Enhanced recovery after surgery (ERAS) pathways are still underutilized in kidney transplantation (KT), and their feasibility after delayed graft function (DGF) is unknown. We aimed to evaluate safety and cost savings after ERAS implementation in KT recipients with DGF. A retrospective analysis of KT recipients enrolled in the ERAS program with DGF (≥1 dialytic treatment during the first postoperative week or creatinine≥ 2.5 mg/dL on postoperative day 10) between 2010 and 2019 was performed. Recipient, donor, and transplant data, outcomes, and 1-year post-KT costs were collected, comparing recipients within the ERAS target (≤5 days, "early discharge group") to those discharged later (>5 days, "late discharge group"). Out of 170 KT recipients with DGF, 33 (19.4%) were in the "early discharge group" and 137 (80.5%) in the "late discharge group". Recipient, donor, and transplant characteristics were similar in the two groups.
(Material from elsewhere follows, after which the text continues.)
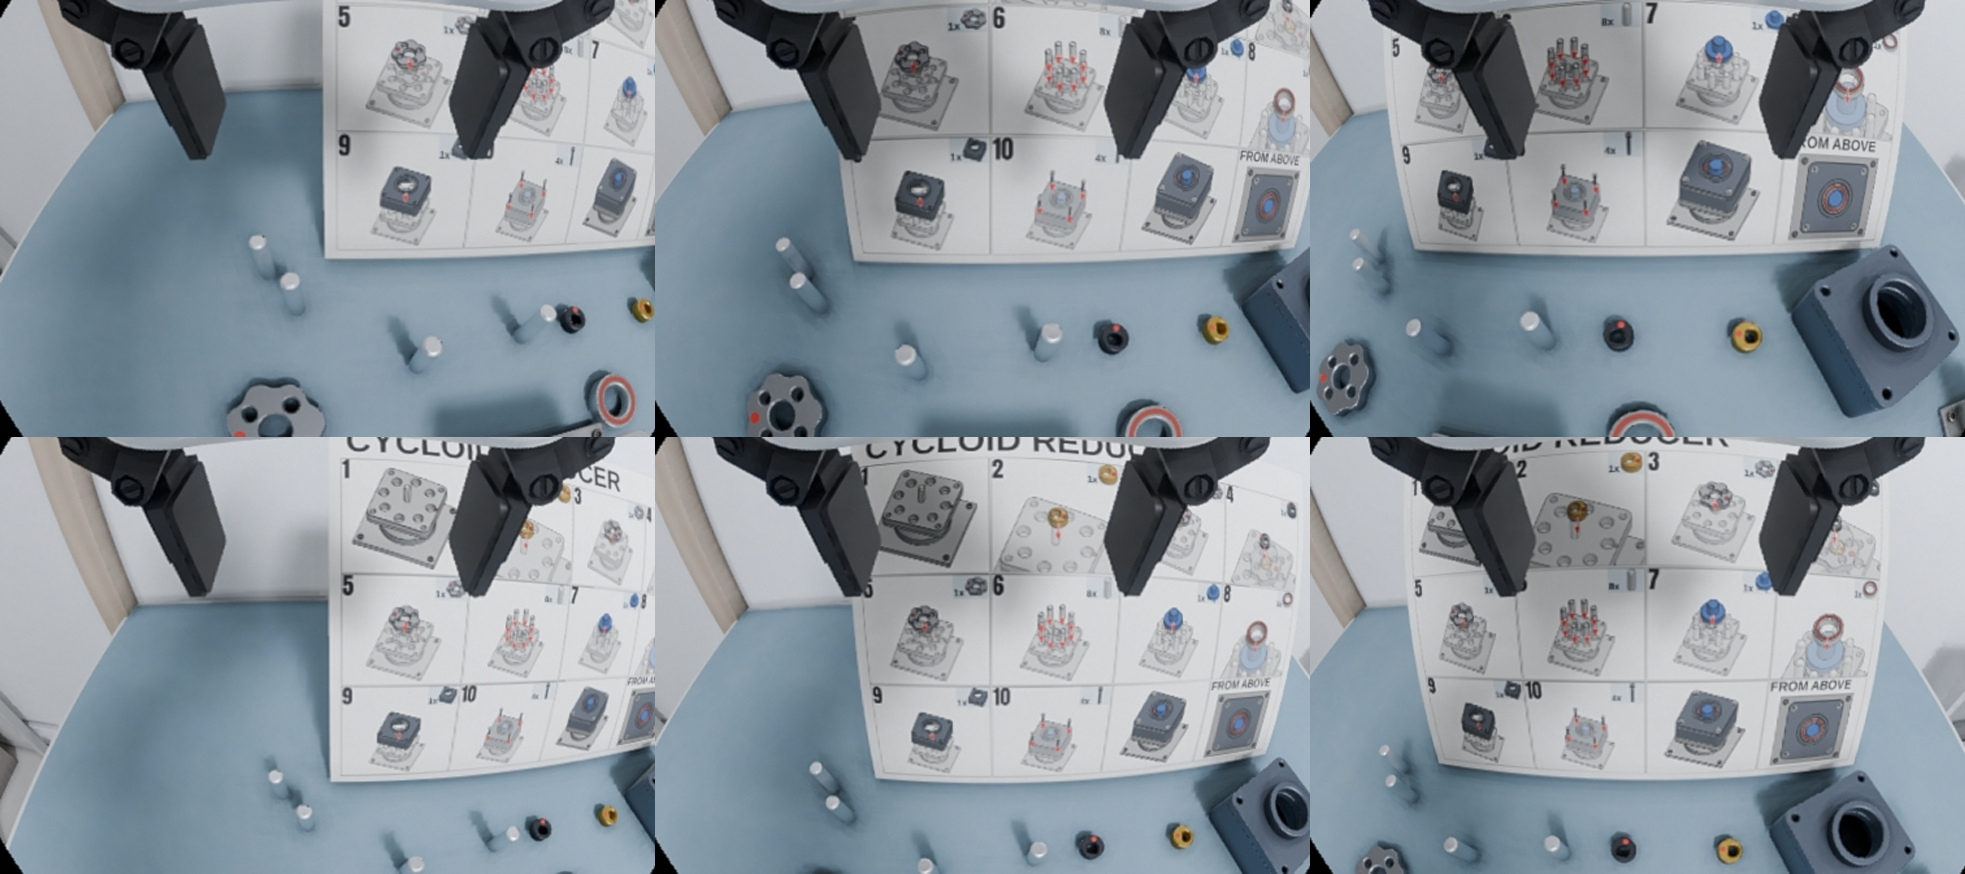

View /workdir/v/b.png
The length of hospital stay (LOS) of the "early discharge group" was significantly shorter, with fewer in-hospital dialysis sessions ( < 0.001) compared to the "late discharge group". One year post-KT, no significant differences were observed in postoperative complications, readmissions, or number of outpatient visits. Five-year graft and patient survival along with five-year graft function were similar between the two cohorts. First-year costs were significantly higher in the "late discharge group" ( < 0.001), with a median excess cost (Δ) of EUR 4515.76/patient. Factors influencing first-year costs post-KT were LOS for KT, recipient age, and use of expanded-criteria grafts. The ERAS approach is safe in KT recipients with DGF and allows for economic savings, while its implementation does not cause worse clinical outcomes in recipients.

摘要

术后加速康复(ERAS)方案在肾移植(KT)中仍未得到充分利用,且其在移植肾功能延迟(DGF)后的可行性尚不清楚。我们旨在评估在患有DGF的KT受者中实施ERAS后的安全性和成本节约情况。对2010年至2019年间纳入ERAS项目且患有DGF(术后第一周内≥1次透析治疗或术后第10天肌酐≥2.5mg/dL)的KT受者进行了回顾性分析。收集了受者、供者和移植数据、结局以及KT术后1年的成本,将ERAS目标范围内(≤5天,“早期出院组”)的受者与出院较晚(>5天,“晚期出院组”)的受者进行比较。在170例患有DGF的KT受者中,33例(19.4%)属于“早期出院组”,137例(80.5%)属于“晚期出院组”。两组的受者、供者和移植特征相似。与“晚期出院组”相比,“早期出院组”的住院时间(LOS)明显更短,住院透析次数更少(<0.001)。KT术后1年,术后并发症、再入院率或门诊就诊次数方面未观察到显著差异。两组之间的5年移植物和患者生存率以及5年移植物功能相似。“晚期出院组”的第一年成本显著更高(<0.001),每位患者的中位额外成本(Δ)为4515.76欧元。影响KT术后第一年成本的因素包括KT的LOS、受者年龄和扩大标准供肾的使用。ERAS方法在患有DGF的KT受者中是安全的,并可实现成本节约,同时其实施不会导致受者出现更差的临床结局。